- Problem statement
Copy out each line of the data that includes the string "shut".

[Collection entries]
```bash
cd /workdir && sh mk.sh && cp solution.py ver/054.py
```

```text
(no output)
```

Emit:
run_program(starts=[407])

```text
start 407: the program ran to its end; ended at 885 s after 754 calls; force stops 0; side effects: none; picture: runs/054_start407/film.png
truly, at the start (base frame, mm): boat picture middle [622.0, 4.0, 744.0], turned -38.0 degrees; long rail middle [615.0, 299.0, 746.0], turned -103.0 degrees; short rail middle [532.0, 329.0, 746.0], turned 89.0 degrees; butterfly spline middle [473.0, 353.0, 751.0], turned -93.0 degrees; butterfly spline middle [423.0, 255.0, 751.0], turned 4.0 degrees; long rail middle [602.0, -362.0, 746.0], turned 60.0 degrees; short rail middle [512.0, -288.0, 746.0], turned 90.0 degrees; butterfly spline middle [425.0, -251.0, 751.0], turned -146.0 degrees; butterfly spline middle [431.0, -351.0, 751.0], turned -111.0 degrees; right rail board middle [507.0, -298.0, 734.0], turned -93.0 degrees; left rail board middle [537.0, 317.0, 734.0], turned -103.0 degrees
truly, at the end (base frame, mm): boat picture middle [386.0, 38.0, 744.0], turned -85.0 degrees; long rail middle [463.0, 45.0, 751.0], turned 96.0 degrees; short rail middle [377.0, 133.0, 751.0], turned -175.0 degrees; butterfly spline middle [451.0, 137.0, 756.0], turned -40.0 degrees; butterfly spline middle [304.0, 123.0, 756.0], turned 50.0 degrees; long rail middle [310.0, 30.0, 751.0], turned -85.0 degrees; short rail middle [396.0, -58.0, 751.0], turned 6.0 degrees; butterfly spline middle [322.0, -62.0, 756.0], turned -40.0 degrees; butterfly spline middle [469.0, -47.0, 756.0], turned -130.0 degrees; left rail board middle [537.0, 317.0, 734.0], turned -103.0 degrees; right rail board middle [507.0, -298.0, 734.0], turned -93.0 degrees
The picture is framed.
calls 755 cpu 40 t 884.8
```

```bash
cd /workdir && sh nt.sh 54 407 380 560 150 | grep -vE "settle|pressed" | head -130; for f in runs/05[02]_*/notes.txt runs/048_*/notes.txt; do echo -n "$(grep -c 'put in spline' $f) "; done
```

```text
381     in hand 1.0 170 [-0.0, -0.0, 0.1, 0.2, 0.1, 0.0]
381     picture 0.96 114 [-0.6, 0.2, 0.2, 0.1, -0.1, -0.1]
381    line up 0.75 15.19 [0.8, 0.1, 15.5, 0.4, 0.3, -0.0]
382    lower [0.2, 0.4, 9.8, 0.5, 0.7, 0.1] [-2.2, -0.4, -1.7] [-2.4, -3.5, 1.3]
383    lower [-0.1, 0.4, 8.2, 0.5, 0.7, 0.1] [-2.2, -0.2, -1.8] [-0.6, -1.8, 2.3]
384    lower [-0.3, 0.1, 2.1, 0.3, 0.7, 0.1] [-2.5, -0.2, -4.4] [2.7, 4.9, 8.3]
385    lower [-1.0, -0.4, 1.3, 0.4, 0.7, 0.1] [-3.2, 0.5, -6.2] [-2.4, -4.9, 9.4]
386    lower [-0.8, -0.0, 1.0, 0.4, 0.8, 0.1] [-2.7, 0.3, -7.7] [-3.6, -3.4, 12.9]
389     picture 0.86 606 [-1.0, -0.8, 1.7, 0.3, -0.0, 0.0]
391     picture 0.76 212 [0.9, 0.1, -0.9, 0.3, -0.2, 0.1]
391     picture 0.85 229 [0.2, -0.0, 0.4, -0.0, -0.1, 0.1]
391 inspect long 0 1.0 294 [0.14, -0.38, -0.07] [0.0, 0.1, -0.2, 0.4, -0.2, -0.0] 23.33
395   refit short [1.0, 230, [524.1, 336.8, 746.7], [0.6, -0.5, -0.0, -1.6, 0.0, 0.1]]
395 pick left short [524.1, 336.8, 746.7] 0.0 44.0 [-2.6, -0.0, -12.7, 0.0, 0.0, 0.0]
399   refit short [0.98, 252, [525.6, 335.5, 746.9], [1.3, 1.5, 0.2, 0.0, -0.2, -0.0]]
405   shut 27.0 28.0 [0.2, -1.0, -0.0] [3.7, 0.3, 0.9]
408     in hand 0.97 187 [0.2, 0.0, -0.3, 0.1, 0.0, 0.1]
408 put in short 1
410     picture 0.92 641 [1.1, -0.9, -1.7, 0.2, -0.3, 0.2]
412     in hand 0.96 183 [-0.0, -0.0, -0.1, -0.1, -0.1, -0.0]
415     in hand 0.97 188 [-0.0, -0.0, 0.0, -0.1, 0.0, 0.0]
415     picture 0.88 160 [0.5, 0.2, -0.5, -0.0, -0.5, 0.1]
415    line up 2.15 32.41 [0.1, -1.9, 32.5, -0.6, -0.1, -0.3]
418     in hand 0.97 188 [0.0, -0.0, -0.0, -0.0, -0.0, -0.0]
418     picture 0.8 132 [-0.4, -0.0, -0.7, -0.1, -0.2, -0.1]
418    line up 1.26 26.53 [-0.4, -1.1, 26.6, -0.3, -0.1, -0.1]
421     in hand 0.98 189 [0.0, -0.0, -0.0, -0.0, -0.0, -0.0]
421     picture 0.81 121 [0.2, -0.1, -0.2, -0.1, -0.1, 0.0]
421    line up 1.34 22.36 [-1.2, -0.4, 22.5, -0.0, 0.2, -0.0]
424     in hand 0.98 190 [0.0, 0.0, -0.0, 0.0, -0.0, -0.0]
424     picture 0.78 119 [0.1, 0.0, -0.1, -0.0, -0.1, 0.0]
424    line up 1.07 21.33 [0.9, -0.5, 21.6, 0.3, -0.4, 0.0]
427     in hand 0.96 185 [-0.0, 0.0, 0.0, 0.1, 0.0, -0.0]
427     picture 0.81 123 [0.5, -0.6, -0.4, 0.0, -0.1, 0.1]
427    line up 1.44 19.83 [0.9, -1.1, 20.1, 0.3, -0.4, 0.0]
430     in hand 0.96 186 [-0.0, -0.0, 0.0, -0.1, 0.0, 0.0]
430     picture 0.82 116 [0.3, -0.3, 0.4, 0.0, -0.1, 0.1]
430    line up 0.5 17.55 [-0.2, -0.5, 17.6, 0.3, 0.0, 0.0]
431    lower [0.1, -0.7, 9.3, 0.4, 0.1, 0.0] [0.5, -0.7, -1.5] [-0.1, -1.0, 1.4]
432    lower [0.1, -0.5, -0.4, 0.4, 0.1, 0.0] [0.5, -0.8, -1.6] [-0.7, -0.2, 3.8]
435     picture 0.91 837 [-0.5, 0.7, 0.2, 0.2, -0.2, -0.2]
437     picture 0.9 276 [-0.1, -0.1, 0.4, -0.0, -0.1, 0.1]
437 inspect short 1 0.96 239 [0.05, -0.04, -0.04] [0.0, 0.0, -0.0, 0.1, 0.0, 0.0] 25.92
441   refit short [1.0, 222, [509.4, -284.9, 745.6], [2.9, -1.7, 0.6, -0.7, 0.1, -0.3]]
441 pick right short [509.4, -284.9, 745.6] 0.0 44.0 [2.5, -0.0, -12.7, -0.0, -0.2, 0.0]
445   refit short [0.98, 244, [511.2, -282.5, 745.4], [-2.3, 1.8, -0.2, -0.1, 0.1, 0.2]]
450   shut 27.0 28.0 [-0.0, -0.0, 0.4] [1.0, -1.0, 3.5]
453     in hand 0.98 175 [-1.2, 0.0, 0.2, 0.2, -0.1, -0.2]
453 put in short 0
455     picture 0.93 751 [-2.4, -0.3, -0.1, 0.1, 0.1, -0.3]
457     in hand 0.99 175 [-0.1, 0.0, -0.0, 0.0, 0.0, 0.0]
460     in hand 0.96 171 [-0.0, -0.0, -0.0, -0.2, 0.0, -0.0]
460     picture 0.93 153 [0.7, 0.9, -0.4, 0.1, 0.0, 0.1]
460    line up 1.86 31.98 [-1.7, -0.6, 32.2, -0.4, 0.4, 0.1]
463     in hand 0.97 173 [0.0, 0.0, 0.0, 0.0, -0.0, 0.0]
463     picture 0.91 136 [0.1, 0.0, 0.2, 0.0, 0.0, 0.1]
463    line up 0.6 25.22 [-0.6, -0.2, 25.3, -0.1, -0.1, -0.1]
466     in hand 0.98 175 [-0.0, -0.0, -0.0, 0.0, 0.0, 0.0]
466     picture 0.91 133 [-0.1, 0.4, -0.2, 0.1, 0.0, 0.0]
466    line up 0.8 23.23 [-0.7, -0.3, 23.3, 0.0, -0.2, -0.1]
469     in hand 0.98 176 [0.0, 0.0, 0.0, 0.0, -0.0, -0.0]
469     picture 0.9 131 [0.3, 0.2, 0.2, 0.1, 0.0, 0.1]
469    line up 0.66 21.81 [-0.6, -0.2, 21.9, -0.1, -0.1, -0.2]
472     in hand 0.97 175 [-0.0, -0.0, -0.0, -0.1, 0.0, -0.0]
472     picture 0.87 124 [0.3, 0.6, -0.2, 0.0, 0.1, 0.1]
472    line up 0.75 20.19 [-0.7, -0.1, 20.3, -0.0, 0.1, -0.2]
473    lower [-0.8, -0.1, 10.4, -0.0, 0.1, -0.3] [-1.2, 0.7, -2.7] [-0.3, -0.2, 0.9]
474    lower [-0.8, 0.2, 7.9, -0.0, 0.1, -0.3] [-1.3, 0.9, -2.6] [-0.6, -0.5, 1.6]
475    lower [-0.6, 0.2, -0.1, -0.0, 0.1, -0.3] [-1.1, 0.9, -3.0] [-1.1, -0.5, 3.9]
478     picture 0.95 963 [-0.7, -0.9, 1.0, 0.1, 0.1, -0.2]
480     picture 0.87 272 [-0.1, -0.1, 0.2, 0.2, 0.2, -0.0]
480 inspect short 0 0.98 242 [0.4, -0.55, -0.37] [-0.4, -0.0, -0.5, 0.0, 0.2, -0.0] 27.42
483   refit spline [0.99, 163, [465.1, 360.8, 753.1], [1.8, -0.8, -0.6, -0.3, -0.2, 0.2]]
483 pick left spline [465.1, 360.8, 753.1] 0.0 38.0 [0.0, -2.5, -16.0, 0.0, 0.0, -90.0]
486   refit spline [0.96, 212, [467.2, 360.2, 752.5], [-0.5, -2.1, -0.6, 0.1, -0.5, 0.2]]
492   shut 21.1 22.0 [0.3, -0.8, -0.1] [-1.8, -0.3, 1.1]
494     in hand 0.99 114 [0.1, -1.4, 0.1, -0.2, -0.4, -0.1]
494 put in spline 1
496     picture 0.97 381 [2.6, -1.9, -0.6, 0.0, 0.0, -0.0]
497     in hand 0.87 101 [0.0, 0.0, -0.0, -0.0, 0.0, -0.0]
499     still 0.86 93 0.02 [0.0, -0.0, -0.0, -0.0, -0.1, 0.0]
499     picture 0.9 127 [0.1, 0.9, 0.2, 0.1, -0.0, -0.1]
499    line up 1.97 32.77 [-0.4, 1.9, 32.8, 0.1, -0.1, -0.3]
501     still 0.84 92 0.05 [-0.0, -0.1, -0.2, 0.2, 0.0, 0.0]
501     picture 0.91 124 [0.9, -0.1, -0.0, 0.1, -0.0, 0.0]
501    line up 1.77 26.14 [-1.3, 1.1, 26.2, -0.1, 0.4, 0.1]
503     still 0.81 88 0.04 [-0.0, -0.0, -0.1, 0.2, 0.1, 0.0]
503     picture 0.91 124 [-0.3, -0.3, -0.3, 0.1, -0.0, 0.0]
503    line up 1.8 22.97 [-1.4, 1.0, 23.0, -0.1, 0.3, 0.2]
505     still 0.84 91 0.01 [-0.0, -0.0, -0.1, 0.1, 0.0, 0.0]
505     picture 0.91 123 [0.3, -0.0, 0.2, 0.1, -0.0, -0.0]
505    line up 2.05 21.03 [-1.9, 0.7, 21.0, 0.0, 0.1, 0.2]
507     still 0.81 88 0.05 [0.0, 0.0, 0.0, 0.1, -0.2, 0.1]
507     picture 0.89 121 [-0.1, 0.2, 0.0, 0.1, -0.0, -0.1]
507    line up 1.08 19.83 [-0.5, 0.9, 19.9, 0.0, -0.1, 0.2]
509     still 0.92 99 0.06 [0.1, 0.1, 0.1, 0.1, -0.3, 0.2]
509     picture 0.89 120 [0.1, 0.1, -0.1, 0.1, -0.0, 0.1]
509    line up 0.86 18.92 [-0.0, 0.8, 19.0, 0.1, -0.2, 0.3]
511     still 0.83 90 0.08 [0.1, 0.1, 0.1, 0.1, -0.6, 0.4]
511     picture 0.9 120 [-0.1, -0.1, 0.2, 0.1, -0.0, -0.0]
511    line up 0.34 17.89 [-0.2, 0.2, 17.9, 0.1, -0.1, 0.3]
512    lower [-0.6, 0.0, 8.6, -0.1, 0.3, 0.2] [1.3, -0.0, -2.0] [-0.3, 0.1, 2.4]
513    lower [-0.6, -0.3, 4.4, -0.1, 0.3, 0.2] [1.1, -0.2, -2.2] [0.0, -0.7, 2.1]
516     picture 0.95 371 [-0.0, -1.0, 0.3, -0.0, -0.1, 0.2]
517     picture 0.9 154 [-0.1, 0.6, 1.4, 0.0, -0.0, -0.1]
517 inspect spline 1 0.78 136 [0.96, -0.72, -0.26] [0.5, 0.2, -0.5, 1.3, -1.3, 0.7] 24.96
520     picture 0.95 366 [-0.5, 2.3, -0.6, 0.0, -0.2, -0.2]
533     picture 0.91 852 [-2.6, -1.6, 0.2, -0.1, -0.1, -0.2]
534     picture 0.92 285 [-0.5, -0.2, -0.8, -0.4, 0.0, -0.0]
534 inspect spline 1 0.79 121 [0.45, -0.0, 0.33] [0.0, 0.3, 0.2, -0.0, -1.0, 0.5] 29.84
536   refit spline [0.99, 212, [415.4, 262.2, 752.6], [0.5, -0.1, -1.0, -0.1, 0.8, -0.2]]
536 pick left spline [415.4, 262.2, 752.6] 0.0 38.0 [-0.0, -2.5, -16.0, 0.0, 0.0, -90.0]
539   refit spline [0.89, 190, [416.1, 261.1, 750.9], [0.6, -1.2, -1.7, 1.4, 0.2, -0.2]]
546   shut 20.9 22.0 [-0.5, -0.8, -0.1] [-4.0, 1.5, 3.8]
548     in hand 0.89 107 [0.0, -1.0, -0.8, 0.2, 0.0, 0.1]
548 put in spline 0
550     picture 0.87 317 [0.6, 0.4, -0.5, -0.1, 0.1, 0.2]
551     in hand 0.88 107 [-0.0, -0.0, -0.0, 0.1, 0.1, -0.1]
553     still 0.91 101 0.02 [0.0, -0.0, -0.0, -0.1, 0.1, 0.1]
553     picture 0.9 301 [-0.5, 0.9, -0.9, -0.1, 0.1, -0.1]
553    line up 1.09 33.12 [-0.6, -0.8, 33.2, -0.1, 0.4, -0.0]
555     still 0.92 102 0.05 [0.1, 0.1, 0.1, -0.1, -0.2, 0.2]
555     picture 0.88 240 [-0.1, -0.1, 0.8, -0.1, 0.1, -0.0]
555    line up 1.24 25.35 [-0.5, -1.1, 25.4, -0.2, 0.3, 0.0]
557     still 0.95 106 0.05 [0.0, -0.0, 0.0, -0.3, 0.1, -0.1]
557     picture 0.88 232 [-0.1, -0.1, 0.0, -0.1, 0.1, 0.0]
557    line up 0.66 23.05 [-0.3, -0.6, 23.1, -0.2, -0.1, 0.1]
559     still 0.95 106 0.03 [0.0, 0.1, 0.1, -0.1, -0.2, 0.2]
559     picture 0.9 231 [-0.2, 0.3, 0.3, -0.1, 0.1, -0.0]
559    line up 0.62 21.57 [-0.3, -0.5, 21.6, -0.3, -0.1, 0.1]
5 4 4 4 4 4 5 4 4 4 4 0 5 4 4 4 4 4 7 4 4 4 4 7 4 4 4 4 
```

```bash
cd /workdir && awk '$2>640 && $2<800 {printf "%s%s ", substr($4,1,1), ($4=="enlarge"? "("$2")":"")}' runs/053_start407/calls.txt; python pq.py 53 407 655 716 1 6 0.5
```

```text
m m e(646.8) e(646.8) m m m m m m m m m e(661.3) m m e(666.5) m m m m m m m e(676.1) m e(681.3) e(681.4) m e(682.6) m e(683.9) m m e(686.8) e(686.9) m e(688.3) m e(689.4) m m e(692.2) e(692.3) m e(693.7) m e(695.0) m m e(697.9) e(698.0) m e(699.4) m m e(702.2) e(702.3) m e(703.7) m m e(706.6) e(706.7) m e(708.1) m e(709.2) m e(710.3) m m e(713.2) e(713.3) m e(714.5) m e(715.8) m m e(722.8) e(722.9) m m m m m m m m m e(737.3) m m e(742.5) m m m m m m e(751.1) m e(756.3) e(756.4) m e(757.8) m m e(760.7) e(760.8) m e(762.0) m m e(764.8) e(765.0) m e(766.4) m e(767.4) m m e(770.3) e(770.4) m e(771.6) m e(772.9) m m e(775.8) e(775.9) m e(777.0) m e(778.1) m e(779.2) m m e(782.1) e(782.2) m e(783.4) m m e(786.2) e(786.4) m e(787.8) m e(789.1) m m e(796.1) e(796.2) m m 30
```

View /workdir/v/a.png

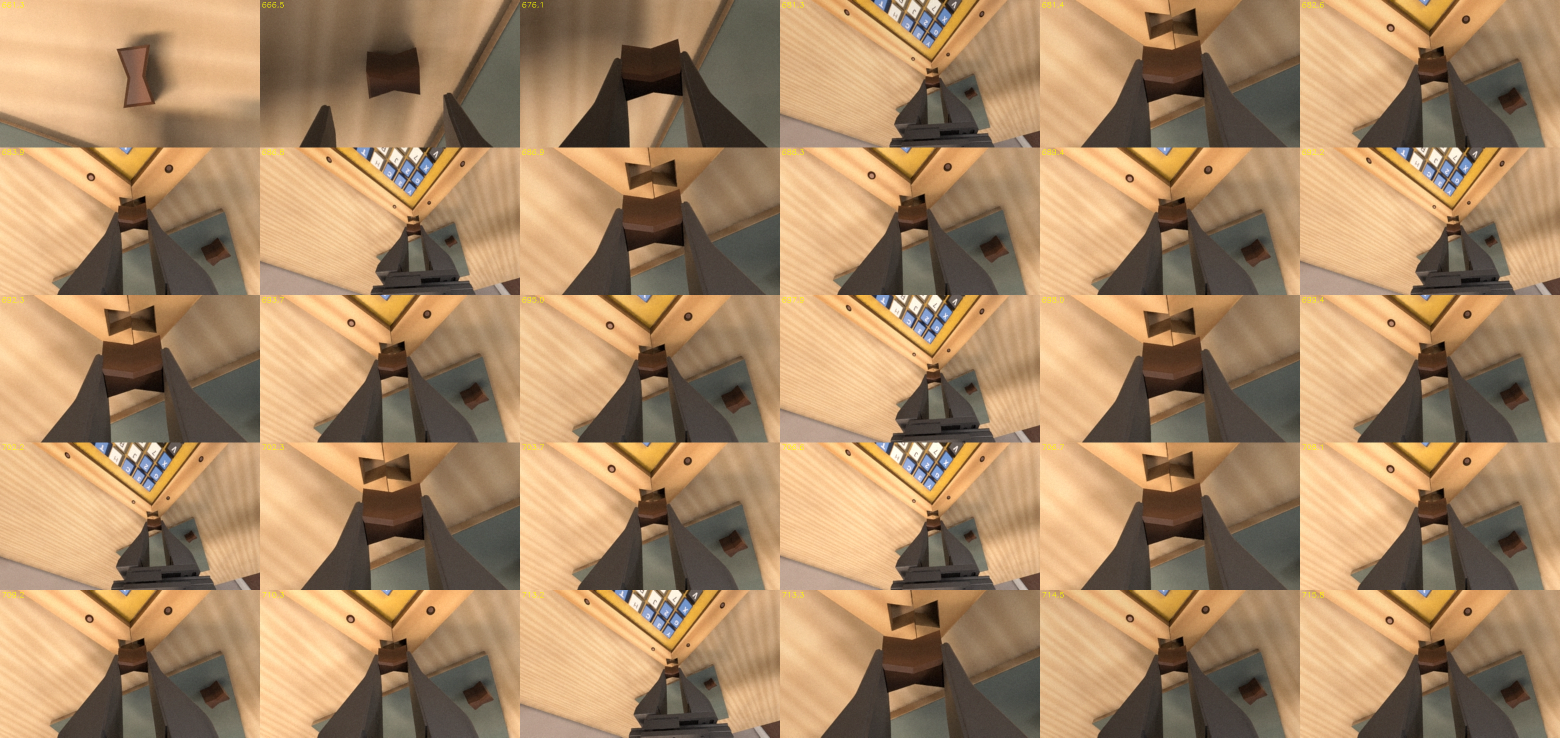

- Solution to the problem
405   shut 27.0 28.0 [0.2, -1.0, -0.0] [3.7, 0.3, 0.9]
450   shut 27.0 28.0 [-0.0, -0.0, 0.4] [1.0, -1.0, 3.5]
492   shut 21.1 22.0 [0.3, -0.8, -0.1] [-1.8, -0.3, 1.1]
546   shut 20.9 22.0 [-0.5, -0.8, -0.1] [-4.0, 1.5, 3.8]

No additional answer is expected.